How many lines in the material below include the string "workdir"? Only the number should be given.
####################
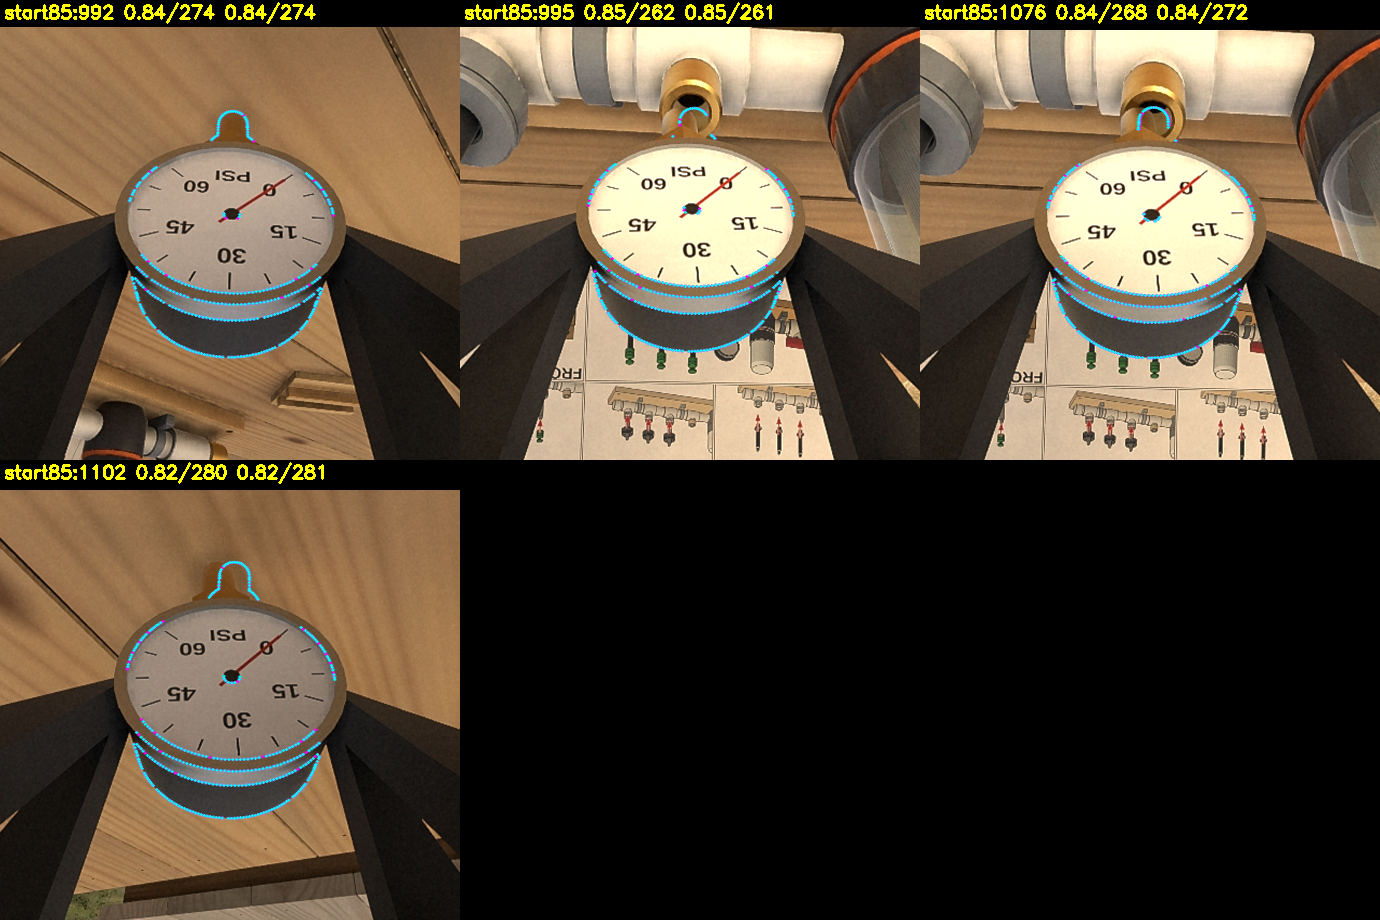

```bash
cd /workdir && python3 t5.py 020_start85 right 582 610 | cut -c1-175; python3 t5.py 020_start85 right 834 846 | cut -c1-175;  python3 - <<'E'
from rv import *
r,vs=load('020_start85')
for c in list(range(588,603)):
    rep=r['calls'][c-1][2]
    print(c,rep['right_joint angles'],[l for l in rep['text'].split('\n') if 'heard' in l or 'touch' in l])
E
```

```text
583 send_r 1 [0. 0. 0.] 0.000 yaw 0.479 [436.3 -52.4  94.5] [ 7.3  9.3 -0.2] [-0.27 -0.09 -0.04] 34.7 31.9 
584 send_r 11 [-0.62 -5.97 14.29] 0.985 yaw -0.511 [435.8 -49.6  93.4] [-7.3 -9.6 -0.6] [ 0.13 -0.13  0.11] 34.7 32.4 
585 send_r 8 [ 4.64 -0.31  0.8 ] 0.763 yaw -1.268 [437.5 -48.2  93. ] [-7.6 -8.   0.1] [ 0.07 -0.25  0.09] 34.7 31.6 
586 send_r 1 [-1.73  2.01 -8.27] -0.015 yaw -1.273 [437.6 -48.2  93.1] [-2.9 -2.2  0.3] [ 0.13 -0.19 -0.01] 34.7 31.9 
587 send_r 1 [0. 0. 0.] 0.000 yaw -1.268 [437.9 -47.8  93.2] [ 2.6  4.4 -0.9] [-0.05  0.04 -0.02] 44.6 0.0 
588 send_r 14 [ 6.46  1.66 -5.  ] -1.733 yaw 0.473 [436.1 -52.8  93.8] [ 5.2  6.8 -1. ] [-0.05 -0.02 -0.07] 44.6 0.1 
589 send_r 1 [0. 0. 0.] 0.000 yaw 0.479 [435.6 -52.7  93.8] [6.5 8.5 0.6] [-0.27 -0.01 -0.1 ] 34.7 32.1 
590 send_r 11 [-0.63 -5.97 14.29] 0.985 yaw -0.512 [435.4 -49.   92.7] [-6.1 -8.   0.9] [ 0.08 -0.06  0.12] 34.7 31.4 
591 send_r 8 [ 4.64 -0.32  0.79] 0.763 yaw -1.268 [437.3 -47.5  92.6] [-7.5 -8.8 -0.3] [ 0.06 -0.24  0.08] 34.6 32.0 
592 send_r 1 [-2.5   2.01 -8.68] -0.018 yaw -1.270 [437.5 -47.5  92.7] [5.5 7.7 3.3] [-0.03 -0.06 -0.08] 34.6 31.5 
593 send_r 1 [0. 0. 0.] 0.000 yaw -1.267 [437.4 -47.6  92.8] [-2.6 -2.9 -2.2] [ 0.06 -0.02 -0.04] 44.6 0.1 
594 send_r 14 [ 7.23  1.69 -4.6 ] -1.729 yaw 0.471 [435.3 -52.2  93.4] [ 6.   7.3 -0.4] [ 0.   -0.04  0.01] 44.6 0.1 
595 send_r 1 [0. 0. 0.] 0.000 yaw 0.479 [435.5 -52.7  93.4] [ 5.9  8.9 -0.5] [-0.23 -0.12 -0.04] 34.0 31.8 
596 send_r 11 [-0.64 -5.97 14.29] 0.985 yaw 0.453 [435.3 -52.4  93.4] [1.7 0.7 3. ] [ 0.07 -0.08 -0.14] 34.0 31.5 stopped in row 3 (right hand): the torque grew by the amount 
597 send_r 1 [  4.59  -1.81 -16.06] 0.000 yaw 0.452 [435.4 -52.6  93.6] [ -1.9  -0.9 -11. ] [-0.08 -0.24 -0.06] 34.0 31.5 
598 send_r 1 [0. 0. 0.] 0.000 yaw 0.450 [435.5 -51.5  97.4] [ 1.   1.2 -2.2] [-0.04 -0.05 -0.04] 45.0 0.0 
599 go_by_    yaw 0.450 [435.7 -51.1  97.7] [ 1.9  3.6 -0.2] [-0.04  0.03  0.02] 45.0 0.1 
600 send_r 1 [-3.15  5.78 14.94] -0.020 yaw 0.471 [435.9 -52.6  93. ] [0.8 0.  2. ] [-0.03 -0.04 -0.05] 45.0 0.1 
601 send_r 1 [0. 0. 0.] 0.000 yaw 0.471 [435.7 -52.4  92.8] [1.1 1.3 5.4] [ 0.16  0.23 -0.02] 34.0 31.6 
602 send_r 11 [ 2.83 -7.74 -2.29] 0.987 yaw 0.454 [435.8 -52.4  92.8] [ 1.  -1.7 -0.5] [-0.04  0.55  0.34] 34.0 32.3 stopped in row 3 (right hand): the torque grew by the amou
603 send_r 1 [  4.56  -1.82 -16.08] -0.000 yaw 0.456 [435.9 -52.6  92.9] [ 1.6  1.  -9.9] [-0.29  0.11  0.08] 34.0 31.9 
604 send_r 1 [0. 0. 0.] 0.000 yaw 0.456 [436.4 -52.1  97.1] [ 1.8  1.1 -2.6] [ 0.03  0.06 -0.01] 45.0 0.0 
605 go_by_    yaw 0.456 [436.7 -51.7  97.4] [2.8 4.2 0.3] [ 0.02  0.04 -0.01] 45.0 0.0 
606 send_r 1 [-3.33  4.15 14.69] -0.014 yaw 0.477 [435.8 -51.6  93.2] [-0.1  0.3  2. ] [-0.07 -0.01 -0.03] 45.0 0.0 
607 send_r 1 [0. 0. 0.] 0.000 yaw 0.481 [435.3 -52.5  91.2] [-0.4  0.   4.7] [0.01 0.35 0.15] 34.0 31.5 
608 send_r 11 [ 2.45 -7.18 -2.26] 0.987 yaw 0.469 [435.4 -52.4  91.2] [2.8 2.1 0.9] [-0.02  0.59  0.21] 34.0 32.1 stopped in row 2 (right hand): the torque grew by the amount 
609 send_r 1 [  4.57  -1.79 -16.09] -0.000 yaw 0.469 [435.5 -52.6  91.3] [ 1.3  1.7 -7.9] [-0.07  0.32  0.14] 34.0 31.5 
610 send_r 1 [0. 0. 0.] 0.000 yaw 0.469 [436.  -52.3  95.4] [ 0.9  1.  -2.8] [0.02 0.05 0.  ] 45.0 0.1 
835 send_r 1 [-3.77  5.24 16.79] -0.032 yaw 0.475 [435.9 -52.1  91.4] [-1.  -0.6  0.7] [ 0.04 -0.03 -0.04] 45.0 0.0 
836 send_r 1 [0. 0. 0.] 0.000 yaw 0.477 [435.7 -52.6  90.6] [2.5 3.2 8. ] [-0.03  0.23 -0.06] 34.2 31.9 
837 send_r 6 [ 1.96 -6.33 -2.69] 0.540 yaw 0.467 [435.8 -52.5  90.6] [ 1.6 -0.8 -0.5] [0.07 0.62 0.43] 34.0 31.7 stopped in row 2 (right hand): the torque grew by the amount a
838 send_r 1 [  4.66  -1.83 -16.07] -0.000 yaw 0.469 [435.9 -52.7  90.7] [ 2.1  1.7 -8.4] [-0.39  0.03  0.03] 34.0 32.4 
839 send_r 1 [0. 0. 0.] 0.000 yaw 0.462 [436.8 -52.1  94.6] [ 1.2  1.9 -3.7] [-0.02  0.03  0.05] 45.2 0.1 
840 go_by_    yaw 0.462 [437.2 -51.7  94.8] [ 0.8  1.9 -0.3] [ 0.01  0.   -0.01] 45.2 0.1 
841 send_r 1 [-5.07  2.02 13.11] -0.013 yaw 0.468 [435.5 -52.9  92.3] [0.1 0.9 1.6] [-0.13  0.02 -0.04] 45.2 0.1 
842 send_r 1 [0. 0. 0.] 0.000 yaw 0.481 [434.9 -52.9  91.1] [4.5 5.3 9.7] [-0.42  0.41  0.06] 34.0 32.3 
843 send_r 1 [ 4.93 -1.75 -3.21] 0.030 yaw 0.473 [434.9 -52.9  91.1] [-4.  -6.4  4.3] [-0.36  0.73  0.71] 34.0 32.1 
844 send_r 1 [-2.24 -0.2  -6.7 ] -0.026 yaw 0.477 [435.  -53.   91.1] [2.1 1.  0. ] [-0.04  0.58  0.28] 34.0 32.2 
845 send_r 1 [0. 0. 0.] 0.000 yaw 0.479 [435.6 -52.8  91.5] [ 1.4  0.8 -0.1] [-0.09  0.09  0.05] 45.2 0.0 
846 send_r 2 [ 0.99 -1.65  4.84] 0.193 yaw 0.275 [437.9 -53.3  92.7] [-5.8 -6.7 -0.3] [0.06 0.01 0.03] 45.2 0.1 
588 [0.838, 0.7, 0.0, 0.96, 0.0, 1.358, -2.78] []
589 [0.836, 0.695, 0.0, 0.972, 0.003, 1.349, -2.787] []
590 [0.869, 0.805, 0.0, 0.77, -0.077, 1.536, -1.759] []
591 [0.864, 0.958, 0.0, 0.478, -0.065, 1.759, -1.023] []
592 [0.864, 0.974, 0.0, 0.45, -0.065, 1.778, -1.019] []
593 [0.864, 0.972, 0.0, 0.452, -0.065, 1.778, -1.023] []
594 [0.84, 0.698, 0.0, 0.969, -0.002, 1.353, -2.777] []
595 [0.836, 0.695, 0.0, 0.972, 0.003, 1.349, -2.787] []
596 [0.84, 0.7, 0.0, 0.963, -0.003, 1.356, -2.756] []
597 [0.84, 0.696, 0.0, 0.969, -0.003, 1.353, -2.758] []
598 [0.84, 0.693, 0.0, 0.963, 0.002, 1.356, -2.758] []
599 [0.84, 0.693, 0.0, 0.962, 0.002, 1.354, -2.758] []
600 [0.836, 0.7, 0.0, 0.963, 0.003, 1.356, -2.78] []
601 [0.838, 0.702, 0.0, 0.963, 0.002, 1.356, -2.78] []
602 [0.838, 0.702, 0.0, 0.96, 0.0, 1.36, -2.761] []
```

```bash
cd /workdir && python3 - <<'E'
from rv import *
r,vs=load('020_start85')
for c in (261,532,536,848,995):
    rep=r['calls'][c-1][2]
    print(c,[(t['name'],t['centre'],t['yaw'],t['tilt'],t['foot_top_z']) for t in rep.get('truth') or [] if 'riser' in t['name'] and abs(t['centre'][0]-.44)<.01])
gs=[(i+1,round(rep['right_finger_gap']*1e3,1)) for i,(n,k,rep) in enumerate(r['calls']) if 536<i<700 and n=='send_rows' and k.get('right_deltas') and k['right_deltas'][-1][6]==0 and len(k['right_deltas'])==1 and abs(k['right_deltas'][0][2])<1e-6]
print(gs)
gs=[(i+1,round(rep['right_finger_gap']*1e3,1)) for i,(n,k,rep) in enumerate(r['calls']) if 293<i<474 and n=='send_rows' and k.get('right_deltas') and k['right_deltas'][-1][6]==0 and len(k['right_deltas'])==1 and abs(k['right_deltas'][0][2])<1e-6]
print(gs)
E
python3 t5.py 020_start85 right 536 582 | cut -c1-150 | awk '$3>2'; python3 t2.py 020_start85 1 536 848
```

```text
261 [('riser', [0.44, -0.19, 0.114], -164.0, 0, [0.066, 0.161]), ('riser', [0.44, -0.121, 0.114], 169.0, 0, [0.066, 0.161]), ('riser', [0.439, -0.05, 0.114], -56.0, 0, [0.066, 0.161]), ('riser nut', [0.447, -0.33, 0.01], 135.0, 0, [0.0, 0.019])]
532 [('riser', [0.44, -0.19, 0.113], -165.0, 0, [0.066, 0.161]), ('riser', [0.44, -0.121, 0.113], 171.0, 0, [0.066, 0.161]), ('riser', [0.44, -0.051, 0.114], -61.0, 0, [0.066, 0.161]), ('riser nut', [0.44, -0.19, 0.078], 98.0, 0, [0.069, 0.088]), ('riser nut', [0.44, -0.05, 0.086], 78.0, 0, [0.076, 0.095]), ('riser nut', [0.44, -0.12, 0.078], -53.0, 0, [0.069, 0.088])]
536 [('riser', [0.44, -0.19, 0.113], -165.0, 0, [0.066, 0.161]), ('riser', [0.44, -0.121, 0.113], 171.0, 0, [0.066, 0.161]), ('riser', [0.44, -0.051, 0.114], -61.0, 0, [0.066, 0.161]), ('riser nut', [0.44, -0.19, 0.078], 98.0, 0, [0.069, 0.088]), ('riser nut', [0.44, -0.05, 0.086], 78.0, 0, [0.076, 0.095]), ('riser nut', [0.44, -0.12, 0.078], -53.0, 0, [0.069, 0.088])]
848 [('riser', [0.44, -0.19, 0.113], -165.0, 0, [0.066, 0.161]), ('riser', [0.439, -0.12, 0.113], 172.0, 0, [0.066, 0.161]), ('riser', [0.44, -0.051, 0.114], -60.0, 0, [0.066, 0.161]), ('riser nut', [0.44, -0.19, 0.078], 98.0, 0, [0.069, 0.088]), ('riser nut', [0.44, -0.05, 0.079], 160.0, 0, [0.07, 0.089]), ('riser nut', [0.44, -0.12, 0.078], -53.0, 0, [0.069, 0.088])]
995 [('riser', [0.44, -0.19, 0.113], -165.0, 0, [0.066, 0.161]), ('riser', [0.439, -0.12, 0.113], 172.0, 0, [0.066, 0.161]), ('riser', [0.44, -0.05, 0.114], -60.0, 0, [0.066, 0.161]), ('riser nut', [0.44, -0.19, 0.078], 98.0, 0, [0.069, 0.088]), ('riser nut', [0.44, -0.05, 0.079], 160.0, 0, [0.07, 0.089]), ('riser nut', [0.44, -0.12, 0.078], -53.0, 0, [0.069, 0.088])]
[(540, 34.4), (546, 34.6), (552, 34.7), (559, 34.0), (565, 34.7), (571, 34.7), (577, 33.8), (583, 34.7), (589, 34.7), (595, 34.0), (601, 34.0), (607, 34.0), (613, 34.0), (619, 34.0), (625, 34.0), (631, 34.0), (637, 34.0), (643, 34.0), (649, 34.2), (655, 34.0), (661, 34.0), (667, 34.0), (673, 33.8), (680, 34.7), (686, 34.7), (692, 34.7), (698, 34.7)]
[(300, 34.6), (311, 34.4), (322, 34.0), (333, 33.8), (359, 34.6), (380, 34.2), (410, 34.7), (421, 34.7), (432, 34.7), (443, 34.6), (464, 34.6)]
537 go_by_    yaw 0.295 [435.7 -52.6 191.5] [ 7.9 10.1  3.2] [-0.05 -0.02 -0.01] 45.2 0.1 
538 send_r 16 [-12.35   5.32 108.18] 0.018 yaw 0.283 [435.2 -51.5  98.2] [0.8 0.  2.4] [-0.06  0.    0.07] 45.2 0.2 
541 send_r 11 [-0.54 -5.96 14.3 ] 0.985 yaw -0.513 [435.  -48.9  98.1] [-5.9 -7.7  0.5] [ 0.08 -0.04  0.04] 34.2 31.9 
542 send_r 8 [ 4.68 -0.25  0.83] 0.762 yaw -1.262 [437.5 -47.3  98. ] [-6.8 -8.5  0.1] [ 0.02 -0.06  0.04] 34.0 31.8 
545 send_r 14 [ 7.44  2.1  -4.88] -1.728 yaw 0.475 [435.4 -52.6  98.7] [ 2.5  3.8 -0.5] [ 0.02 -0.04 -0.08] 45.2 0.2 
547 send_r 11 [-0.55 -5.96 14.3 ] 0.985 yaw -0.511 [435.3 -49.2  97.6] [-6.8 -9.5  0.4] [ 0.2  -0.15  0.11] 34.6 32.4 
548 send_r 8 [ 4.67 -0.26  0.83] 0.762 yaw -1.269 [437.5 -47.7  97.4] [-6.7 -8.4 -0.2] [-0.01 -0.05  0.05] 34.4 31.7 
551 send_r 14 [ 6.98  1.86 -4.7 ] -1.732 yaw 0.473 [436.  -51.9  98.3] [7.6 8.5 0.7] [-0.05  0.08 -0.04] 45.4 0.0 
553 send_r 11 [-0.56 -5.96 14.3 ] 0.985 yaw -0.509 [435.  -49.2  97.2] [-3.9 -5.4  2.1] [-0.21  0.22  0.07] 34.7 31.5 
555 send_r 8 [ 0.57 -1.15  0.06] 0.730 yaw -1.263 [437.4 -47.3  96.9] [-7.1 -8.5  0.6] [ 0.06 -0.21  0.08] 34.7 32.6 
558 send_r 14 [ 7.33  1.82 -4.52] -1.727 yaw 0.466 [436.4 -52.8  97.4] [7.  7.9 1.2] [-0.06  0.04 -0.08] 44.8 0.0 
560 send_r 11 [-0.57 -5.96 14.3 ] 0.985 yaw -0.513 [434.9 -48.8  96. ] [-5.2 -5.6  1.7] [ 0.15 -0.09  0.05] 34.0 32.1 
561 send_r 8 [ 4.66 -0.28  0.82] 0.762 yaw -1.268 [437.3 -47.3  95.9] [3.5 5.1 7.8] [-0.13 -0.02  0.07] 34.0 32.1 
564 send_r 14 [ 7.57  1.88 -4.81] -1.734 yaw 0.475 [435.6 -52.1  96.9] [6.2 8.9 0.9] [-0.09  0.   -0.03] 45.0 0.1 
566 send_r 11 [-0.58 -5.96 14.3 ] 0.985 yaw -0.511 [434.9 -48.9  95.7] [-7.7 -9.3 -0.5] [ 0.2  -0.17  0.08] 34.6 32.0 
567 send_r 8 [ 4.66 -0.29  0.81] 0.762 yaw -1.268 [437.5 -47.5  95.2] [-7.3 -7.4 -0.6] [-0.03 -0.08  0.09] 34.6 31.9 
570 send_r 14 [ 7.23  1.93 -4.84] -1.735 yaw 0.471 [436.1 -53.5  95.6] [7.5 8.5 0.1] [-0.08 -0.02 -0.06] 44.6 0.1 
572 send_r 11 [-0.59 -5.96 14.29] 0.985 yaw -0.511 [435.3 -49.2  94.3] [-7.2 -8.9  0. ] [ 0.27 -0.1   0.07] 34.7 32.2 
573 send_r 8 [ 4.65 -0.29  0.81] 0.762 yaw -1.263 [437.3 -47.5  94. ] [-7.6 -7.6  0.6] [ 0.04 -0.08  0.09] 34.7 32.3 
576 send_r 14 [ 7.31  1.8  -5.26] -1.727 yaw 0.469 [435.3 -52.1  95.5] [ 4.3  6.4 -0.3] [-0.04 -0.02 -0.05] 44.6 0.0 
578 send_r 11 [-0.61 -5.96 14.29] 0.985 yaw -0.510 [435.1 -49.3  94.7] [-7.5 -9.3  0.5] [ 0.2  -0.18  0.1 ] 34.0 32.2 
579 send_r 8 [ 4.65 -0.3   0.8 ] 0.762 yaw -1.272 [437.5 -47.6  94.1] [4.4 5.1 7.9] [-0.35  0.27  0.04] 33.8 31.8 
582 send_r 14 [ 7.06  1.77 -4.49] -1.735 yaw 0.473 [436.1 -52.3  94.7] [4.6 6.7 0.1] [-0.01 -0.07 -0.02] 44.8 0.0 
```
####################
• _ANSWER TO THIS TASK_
2